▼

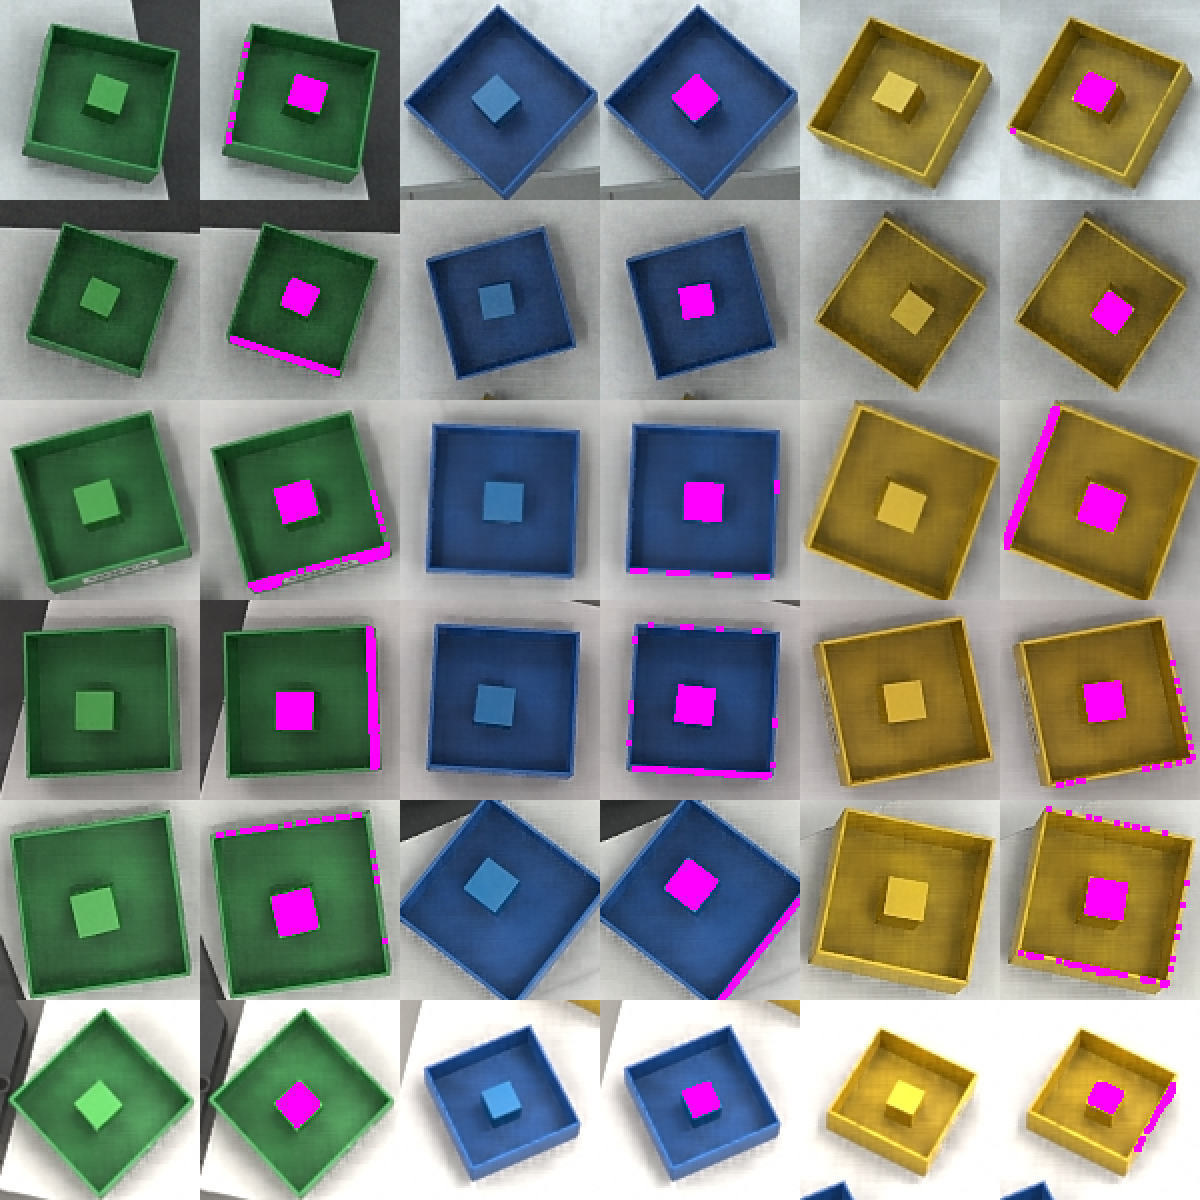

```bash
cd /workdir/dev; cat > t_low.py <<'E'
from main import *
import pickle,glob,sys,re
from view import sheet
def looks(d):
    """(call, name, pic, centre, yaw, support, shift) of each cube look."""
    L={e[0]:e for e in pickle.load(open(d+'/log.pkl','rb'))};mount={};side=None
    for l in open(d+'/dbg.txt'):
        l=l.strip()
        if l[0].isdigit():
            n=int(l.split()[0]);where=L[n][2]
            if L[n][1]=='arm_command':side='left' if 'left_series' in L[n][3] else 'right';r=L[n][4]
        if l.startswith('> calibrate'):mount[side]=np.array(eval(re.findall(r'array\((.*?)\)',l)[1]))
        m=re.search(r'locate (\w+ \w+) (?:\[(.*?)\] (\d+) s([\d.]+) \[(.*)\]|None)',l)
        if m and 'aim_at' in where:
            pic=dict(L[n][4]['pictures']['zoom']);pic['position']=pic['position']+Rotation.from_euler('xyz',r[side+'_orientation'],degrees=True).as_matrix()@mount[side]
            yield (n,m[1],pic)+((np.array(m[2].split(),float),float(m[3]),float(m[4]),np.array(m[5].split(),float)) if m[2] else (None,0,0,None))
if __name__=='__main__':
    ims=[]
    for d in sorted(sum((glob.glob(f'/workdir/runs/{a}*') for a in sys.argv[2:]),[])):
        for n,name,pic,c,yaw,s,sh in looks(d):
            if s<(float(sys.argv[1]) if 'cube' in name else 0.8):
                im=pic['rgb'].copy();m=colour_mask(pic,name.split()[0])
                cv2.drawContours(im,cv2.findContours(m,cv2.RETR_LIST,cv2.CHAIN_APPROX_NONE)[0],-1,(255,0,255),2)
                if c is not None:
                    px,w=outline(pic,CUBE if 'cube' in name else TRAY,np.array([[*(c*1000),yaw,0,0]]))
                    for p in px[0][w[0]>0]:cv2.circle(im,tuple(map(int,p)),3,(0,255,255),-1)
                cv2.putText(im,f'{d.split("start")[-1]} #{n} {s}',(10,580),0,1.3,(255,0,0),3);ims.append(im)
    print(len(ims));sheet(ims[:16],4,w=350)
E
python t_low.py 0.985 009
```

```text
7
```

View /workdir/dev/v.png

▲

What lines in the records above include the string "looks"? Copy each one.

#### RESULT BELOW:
def looks(d):
        for n,name,pic,c,yaw,s,sh in looks(d):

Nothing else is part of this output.